Saturday, October 9, 2010

Learning to Live With Malaria

It’s technically straightforward to eliminate malaria from an area. At least in theory. You reduce the ability of mosquitoes to bite people, treat every sick victim with curative drugs and prevent any infected person from bringing new parasites into the area. Keep working outwards from your area, and eventually there will be no more malaria.

But what if there’s a secret reservoir of pathogens in the bodies of wild animals, unreachable by medical interventions — as there is in yellow fever, cholera, and influenza, diseases from which humankind can never hope to be completely free?

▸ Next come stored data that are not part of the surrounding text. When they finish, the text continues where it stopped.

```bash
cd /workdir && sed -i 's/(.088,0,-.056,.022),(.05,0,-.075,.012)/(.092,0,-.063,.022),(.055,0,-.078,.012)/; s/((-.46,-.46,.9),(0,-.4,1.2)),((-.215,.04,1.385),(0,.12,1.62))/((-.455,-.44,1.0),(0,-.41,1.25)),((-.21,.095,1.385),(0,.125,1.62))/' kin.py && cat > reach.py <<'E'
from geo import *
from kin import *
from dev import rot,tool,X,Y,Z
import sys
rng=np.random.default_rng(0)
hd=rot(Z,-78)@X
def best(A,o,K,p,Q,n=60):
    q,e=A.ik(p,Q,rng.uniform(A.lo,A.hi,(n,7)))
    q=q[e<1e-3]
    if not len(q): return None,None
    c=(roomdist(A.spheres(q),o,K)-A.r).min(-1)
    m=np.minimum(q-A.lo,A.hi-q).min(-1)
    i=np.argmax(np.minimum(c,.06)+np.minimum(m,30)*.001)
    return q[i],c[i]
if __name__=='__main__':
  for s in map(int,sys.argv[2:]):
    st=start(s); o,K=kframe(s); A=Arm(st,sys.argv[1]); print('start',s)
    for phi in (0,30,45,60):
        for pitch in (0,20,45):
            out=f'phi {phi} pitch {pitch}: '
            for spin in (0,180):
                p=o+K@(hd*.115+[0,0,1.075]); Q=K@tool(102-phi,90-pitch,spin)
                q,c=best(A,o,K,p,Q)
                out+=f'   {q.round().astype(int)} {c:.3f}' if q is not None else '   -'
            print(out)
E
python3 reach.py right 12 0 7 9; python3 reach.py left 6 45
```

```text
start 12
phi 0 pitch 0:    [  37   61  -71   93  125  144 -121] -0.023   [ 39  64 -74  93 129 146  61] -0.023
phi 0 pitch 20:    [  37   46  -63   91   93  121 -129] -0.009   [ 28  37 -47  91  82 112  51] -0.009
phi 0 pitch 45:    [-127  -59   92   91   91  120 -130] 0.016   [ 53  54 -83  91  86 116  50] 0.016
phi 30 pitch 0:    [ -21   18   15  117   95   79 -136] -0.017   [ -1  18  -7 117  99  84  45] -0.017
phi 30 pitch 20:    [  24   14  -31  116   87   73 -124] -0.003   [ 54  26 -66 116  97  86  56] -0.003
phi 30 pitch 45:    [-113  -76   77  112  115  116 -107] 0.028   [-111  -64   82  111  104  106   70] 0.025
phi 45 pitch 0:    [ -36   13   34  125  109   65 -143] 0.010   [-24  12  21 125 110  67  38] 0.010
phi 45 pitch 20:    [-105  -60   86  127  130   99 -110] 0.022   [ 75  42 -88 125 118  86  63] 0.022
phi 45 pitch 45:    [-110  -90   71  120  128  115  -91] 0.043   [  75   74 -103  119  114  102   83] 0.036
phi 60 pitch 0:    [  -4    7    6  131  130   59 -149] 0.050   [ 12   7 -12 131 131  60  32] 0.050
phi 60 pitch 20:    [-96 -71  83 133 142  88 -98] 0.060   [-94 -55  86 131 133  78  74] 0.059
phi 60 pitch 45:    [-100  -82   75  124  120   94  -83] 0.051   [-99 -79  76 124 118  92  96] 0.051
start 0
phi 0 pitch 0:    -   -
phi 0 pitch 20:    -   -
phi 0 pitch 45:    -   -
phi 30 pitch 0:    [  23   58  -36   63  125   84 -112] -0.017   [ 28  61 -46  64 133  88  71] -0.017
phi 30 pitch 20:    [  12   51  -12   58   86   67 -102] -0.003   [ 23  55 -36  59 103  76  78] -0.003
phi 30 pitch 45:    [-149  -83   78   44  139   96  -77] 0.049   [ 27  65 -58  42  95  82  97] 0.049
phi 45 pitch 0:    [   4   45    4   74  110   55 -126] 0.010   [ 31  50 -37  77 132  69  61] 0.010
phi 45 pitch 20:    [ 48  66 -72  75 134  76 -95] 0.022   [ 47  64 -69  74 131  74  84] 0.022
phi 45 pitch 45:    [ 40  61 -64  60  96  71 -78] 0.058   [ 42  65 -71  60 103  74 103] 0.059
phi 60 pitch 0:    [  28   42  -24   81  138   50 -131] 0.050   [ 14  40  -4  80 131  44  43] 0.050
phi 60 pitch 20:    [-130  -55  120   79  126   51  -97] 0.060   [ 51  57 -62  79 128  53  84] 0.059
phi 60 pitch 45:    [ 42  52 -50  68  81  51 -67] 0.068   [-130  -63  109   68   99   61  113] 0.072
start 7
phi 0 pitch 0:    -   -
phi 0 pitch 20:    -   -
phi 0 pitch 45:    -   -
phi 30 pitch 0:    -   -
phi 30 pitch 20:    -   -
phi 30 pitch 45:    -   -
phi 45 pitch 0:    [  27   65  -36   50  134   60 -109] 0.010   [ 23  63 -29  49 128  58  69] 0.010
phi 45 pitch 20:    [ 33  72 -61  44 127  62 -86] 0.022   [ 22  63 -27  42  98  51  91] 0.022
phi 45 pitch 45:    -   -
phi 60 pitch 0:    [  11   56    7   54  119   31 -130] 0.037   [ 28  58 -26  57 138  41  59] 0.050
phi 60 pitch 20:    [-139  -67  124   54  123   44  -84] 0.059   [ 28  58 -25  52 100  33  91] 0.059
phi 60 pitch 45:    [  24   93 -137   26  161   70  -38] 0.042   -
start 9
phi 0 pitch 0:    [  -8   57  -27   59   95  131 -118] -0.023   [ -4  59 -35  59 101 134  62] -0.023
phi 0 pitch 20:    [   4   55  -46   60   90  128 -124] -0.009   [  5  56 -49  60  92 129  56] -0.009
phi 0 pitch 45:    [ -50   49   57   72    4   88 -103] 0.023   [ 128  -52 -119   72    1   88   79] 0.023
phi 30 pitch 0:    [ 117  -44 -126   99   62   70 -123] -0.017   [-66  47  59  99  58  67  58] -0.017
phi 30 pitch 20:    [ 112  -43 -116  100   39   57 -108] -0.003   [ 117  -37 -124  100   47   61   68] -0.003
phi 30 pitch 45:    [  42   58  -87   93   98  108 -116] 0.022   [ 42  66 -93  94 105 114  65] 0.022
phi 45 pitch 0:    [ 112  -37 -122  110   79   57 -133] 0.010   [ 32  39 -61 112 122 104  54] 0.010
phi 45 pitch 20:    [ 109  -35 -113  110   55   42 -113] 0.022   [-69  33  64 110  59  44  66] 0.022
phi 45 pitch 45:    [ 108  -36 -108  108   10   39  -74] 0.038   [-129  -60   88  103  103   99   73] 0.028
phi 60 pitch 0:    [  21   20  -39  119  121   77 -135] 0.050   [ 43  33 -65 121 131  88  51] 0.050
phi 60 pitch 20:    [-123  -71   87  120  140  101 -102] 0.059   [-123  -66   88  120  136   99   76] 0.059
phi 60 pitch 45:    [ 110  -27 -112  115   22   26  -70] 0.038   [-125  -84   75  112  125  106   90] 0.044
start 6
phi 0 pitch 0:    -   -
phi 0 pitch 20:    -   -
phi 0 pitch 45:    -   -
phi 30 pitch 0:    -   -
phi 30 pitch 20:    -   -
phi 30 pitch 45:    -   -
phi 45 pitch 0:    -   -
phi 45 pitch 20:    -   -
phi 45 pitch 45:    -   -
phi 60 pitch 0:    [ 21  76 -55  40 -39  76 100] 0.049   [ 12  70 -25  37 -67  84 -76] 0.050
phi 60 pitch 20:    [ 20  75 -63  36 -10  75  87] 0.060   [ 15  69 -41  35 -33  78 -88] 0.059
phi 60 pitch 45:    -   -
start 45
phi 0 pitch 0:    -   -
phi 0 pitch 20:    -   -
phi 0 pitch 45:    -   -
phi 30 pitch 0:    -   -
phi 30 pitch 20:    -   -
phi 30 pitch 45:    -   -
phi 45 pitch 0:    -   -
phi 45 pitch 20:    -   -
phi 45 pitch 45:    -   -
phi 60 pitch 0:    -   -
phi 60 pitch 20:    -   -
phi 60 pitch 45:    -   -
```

In results reported in the Jan. 19 “Proceedings of National Academy of Sciences,” a team of malariologists from France and Gabon have found just that. Using new methods of tracking malaria parasites, by subjecting samples of urine and feces to PCR analysis, the scientists found genetic traces of the most malignant malaria parasite — Plasmodium falciparum, presumed since the 1930s to be an exclusively human pathogen — inside the bodies of gorillas from Cameroon and Gabon.

There is also evidence from Vietnam and Malaysia that malaria parasites previously considered exclusive to monkeys can often be found utilizing human blood.

These discoveries of a possible wild reservoir for humankind’s most malignant malaria, some 130 years after the discovery of the malaria parasite, could mean that it will be impossible to eradicate malaria. When scientists discovered in the 1930s that monkeys carried yellow fever virus, they were forced to abandon hopes for eradicating yellow fever.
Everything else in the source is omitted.